Когда же говорят про «русскую политическую культуру», про некое «византийство», ей свойственное, то это тоже ложь «политическая» — в данном случае ложь № 2 и ложь двойная.
Потому как в России никакого «византизма» («византийства») в русской политической культуре нет (это раз), как нет и самой «русской политической культуры» (это два).
Её нет, как явления, определяющего строй русской жизни, — нет массовой русской политической культуры.
Вместо первого и второе есть другое — то, что еще ждет своего имени.
О любимом русской интеллигенцией «византизме» — отдельный разговор (см. приложение 4).
А здесь — о «русской политической культуре», о первое половине лжи № 2.
Что это такое и как это назвать?
2.
В самом деле, как назвать «политическую культуру», которая живет вне общества?
Как назвать «политическую культуру», которая живет вне той среды, в которой только и может жить политика (как рыба в воде), которую эта политика и создает?
Как назвать «политическую культуру», которая мало того, что живет вне общества, но даже и не замечает его отсутствия — жизненной среды самой политики, условия существования самой политики?
А это всё равно, как если бы рыба не замечала отсутствия воды в своем пруду и плавала бы в несуществующей воде и дальше. Картина, конечно, странная.
Но для России нормальная и привычная: этой самой «воды» (общества) нет, а «рыба» спокойно плавает себе и далее — все говорят о наличие в России некой «политической культуры».
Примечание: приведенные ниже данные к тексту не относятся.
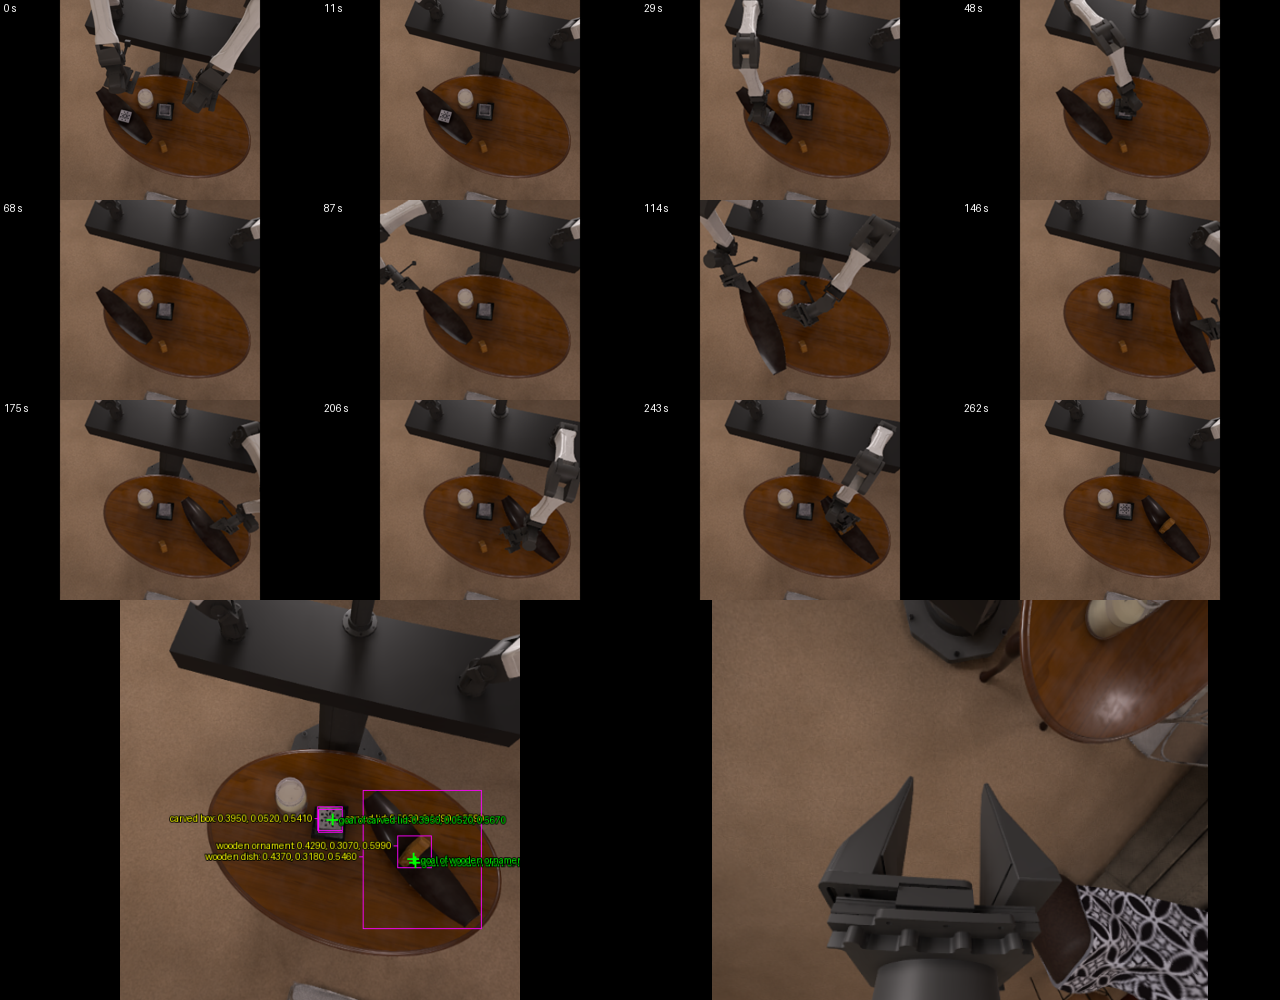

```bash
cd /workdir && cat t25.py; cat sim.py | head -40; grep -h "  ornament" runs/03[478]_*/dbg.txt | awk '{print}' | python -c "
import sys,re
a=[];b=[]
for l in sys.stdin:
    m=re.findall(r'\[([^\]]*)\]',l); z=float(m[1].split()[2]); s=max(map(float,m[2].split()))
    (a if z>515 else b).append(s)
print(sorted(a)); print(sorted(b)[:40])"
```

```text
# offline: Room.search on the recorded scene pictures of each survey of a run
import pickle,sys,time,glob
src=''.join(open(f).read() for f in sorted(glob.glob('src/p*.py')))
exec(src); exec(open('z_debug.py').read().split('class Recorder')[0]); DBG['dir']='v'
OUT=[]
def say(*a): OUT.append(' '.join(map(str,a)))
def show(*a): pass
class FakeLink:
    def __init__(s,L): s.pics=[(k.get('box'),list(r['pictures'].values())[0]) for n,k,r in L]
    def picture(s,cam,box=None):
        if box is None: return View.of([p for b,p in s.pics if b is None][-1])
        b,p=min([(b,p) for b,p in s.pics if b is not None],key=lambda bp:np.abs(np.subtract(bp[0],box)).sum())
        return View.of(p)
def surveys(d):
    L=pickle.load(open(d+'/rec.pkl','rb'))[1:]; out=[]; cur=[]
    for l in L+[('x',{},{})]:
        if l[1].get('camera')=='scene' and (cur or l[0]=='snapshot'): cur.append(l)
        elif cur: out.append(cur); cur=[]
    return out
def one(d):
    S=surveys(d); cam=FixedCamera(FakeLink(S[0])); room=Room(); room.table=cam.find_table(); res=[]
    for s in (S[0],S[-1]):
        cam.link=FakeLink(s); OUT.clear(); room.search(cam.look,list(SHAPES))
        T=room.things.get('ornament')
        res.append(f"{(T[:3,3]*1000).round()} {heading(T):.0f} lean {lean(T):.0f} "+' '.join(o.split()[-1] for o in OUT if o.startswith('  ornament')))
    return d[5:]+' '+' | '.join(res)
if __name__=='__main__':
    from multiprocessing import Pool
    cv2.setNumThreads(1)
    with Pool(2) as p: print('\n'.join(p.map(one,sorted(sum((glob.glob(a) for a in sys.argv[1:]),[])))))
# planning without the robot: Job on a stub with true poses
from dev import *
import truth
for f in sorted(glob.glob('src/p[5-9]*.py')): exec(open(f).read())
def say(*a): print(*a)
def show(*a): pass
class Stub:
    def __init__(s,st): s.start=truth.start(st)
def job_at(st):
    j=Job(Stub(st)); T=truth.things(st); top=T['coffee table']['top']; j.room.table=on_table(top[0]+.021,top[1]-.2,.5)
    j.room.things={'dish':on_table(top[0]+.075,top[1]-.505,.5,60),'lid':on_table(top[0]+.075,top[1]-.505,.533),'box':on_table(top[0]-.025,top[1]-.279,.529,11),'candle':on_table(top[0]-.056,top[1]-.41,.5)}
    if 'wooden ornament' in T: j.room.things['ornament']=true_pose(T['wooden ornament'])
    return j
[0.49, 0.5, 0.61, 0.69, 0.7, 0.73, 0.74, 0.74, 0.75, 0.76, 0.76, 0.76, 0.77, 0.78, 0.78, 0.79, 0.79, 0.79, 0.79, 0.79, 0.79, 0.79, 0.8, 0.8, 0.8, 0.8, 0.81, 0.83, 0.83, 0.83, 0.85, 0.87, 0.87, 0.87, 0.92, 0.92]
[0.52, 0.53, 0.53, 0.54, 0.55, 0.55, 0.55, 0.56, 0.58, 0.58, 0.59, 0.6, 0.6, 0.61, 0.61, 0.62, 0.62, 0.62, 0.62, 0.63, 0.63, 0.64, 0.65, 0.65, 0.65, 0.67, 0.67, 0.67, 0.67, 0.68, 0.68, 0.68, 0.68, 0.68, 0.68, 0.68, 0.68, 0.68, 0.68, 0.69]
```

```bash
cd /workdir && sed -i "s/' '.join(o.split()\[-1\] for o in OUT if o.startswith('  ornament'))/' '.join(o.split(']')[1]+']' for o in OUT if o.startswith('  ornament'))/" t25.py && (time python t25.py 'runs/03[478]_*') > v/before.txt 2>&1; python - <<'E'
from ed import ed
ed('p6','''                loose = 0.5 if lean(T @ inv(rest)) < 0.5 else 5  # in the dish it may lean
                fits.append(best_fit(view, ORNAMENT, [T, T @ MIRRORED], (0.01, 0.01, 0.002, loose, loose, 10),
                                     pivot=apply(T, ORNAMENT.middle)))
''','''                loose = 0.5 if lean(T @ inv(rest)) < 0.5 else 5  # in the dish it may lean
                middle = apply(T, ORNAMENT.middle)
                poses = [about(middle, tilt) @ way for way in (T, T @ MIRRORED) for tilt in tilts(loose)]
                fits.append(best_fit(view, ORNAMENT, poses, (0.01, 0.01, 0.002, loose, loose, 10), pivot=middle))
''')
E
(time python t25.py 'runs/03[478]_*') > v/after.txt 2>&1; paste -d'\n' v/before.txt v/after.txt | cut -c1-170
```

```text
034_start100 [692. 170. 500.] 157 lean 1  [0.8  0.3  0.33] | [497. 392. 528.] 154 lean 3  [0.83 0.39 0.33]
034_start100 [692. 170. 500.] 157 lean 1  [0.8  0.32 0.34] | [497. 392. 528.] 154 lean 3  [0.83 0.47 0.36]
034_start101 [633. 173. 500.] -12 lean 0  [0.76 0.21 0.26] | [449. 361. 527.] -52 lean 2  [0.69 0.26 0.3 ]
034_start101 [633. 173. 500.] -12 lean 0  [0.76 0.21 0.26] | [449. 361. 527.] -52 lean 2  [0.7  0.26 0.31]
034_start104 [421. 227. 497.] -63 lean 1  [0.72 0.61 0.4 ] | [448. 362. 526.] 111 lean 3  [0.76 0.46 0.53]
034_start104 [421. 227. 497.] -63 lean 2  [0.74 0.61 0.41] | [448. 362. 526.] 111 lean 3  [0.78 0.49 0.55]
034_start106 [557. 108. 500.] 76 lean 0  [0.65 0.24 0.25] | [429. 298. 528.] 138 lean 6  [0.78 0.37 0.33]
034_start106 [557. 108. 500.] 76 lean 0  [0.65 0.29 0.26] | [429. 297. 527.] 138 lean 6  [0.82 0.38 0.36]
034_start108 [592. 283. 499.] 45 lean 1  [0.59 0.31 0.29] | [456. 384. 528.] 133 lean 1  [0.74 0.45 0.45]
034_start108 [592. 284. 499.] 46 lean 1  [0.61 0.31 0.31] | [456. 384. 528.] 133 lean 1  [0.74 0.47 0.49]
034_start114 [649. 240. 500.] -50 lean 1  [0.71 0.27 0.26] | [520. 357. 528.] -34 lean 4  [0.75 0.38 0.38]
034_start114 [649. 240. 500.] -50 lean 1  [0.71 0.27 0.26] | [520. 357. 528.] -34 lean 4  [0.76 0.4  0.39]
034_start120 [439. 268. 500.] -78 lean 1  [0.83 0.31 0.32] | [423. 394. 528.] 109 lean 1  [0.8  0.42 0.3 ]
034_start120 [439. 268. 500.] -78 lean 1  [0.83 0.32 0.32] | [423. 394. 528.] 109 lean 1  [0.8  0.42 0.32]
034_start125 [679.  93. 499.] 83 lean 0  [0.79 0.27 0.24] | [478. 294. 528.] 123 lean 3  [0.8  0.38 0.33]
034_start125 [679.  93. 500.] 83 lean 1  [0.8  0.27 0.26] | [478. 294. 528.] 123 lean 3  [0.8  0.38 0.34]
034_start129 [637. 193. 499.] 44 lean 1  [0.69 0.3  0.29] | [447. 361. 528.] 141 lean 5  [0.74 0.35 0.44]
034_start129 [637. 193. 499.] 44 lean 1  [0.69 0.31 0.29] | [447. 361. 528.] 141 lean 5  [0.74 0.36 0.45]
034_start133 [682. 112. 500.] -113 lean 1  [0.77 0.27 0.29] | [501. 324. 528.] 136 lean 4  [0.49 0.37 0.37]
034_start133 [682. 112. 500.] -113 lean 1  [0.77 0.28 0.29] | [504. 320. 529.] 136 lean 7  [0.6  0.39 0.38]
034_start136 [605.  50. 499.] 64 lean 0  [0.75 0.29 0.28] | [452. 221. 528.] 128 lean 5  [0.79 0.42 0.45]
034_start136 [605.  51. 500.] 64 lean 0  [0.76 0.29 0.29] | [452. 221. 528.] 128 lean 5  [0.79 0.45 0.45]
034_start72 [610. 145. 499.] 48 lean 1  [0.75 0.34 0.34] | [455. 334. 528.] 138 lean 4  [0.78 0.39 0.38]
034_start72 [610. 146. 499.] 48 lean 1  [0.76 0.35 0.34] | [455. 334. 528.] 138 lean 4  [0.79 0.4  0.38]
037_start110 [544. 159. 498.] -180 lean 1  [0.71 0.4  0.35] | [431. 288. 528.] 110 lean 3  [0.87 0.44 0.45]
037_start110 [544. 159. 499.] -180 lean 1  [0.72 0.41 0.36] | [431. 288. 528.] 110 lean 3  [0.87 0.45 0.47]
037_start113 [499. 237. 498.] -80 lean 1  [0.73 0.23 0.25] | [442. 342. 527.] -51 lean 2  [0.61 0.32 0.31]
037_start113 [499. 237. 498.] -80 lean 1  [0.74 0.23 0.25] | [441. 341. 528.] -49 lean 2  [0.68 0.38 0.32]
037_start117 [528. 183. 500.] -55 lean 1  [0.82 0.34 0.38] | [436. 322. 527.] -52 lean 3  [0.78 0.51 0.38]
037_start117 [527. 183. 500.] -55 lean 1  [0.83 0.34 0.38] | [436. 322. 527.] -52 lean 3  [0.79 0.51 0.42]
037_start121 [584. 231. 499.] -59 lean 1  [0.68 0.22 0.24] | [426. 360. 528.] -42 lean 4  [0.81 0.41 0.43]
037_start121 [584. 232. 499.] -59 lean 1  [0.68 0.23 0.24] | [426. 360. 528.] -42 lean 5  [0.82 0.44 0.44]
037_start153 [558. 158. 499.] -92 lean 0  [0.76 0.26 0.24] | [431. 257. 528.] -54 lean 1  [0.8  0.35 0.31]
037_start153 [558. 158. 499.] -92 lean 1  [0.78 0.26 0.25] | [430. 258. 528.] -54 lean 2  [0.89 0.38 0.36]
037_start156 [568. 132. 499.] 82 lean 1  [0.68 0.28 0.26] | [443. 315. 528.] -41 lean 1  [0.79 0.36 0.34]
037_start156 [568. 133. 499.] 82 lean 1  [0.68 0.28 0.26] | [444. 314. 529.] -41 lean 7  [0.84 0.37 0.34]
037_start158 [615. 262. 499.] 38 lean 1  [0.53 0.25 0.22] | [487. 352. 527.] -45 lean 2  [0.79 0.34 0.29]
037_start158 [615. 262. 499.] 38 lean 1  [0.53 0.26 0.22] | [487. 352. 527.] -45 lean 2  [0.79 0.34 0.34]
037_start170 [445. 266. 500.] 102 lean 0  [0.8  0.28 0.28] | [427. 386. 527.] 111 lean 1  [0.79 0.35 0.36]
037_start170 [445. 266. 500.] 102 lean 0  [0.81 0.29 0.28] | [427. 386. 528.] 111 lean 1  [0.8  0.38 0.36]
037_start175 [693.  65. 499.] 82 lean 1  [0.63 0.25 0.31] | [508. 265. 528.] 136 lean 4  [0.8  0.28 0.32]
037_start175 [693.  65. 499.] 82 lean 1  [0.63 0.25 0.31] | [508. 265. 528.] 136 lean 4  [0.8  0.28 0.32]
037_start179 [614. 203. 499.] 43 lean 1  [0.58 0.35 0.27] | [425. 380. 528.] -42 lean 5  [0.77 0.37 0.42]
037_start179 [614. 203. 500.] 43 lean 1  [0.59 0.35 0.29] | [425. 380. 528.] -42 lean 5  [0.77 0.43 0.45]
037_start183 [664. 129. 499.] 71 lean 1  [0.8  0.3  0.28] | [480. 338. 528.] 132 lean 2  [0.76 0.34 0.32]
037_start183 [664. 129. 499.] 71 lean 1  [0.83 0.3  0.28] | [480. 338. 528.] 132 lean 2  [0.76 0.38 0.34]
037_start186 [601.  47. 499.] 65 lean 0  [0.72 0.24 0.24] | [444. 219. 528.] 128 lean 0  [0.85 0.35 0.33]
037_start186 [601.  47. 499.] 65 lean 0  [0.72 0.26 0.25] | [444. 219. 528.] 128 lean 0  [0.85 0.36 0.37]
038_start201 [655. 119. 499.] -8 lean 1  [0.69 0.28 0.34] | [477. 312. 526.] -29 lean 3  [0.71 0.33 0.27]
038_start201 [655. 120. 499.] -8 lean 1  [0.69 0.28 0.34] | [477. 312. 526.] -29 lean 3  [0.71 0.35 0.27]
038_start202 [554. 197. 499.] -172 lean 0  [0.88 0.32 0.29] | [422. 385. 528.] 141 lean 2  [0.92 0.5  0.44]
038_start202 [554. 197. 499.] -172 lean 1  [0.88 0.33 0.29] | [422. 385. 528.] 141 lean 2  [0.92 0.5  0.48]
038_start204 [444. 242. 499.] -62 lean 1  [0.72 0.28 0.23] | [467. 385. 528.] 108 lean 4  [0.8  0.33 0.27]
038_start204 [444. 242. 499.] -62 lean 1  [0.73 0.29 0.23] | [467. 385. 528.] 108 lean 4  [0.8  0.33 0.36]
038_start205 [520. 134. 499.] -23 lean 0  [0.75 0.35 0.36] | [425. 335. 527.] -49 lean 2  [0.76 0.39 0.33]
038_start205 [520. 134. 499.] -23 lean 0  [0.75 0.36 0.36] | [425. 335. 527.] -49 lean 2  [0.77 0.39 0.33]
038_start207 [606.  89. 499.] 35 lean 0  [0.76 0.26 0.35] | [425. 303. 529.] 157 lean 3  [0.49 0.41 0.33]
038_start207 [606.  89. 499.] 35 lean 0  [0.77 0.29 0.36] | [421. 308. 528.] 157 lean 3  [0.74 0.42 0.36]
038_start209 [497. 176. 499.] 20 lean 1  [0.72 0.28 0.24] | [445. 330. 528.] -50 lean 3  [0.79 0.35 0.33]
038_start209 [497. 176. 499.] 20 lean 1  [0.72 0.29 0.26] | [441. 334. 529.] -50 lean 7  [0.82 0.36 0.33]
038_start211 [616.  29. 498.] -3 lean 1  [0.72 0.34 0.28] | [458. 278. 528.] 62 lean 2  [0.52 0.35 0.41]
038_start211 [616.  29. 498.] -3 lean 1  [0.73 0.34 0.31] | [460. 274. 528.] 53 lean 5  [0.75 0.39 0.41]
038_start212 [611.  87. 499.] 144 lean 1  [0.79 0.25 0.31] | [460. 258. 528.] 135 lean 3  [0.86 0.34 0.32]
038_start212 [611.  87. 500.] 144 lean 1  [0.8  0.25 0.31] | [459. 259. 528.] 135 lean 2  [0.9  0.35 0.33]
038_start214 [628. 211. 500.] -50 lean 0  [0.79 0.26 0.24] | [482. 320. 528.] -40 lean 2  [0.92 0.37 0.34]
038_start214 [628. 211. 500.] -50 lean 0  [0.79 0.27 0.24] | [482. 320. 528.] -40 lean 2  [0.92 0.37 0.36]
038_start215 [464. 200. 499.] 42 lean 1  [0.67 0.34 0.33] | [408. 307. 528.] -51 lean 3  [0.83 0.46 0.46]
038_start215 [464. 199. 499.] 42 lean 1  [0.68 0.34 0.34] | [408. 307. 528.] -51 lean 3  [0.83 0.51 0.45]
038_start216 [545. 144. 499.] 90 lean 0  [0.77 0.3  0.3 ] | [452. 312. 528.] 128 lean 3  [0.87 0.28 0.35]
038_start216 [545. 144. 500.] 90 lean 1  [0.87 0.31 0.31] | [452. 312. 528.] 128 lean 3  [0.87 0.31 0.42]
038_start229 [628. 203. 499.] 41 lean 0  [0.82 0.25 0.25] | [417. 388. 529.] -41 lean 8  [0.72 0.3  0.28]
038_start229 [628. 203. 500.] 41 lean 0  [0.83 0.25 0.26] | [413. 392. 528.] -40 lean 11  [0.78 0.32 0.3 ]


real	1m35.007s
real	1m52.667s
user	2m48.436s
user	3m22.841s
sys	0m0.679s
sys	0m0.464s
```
Более того, если сказать носителю этой самой «политической культуры», что этой «воды» (общества) в России нет, он не поймет самого смысла сообщения.
Ну, нет. Ну, и что?
Для носителя этой культуры (что для «населения», что для чиновства) это самое «общество» есть синоним «населения». Потому и сообщение об отсутствия «воды» его не волнует, как сообщение малозначаще и условное — как пустое сотрясение воздуха. «Население-то» есть? Так велика ли беда, что пропал его синоним?
Никакой беды. Главное, чтобы «власть» была — и власть крепкая. Всё остальное приложится.
Массовая «русская политическая культура» не видит особой пользы в обществе и никаких перемен к лучшему с ним не связывает. Она не «читает» это понятие.
Что сказать о такой культуре?
Что сказать о такой «политической» культуре, в которой важным считается не политика, и не общество, но власть? Кто бы как бы к ней ни относился, но все говорят и думают только о ней, но никак не об источнике этой самой власти.
Люди называют «властью» чиновников, и на эту «власть» надеются, и её ругают — люди видят в ней источник и всех благ, и всех бед для своей страны. И если для русского массового человека не «власть» тут главное действующее лицо, то кто же?
Русские массовые люди массово, в один голос, и ответят — она. Более некому.
Никакого иного субъекта действия «политическая культура» русского массового человека не видит.
Что сказать о такой культуре?
В самом деле, что можно сказать о «политической» культуре», где нет даже слова для обозначения собственно «государства» как Республики (общественного комитета, управляющего делами общества), а есть лишь полусказочное, архаичное слово «государство», слово-синоним «царства»?
Что можно сказать о «политической культуре», где это самое «государство» воспринимается не как рабочий орган этого самого общества (отсутствия которого никто не замечает), а как отдельная, самостоятельная сила, существующая параллельно «обществу» («населению») и совершенно независимо от него?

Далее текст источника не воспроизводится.